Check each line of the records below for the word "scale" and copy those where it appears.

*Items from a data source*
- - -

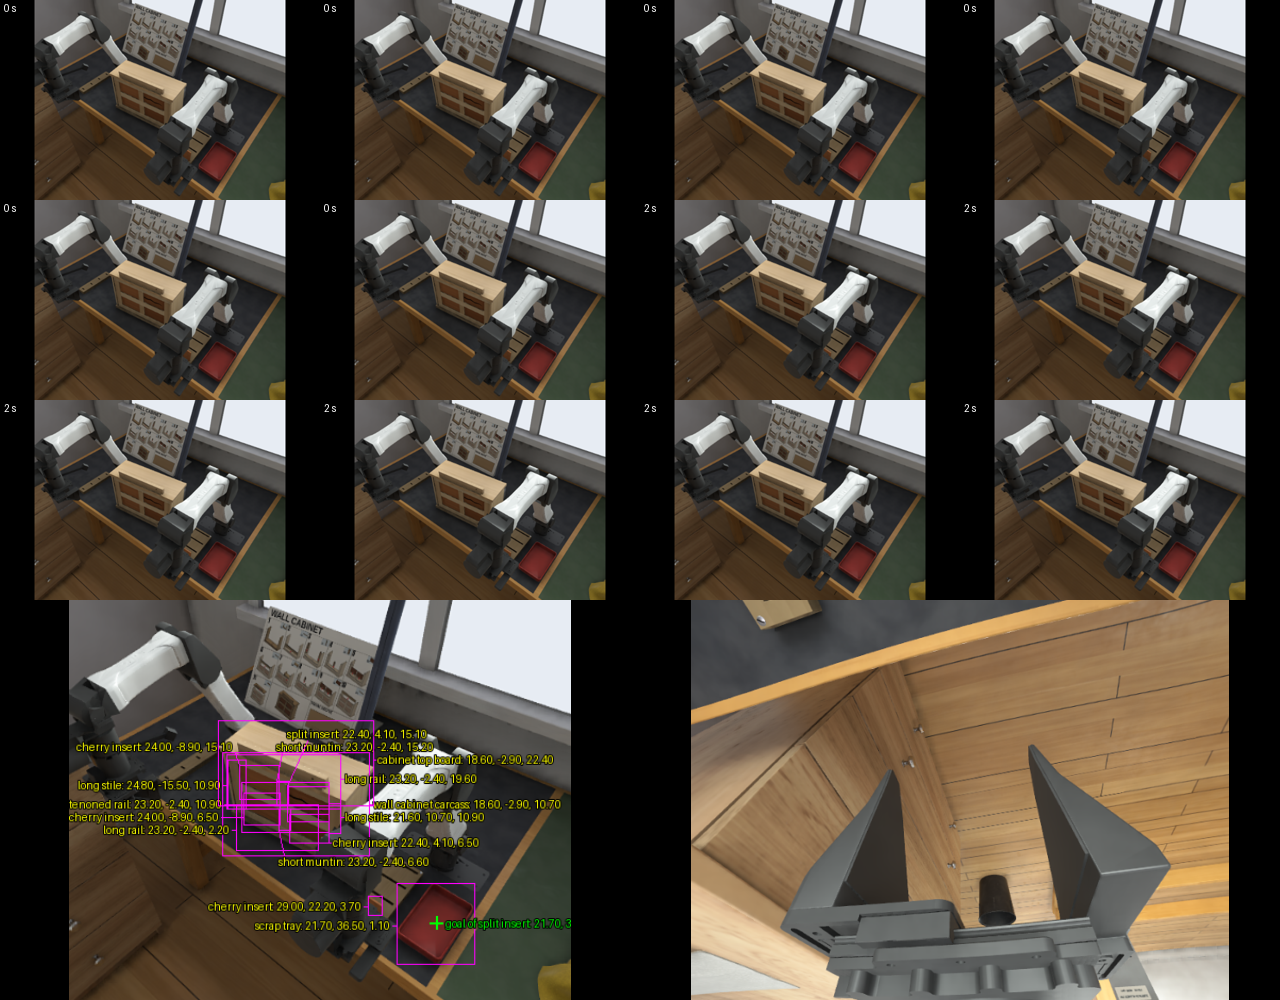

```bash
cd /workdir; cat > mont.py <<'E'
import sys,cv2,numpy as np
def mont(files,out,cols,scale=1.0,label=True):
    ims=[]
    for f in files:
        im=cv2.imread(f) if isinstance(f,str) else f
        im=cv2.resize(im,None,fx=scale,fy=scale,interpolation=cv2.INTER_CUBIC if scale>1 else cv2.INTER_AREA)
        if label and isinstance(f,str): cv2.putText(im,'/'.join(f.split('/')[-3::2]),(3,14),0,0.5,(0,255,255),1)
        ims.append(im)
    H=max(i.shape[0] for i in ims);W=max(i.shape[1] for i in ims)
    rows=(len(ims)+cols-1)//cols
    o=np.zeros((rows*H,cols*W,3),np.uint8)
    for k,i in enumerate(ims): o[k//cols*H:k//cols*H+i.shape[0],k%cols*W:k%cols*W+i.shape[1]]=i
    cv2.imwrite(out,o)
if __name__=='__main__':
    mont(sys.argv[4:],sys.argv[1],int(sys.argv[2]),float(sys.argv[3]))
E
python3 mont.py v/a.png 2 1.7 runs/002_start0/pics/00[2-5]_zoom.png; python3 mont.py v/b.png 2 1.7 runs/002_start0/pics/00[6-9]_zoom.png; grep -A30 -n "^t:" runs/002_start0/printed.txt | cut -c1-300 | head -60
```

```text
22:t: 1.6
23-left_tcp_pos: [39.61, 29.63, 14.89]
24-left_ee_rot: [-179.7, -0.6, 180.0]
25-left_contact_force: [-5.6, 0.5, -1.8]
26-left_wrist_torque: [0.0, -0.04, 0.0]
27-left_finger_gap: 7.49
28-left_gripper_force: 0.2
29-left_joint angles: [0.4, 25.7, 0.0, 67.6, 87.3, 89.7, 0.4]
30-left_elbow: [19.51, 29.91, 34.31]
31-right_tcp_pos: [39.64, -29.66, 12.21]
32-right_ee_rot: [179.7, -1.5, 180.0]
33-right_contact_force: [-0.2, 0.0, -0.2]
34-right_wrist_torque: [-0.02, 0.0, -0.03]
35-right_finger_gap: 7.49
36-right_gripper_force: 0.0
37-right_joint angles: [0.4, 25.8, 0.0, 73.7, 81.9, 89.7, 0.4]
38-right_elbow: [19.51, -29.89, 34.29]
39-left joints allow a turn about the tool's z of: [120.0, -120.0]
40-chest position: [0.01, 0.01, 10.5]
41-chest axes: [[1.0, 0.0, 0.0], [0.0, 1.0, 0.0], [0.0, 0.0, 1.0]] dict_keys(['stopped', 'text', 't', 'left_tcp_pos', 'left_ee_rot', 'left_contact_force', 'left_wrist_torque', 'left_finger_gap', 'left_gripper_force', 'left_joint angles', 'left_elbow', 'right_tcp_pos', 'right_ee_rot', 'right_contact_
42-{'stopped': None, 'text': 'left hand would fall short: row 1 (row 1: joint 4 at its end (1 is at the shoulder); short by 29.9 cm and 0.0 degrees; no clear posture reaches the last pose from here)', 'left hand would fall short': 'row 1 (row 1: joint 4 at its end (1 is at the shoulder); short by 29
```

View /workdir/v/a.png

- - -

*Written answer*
def mont(files,out,cols,scale=1.0,label=True):
        im=cv2.resize(im,None,fx=scale,fy=scale,interpolation=cv2.INTER_CUBIC if scale>1 else cv2.INTER_AREA)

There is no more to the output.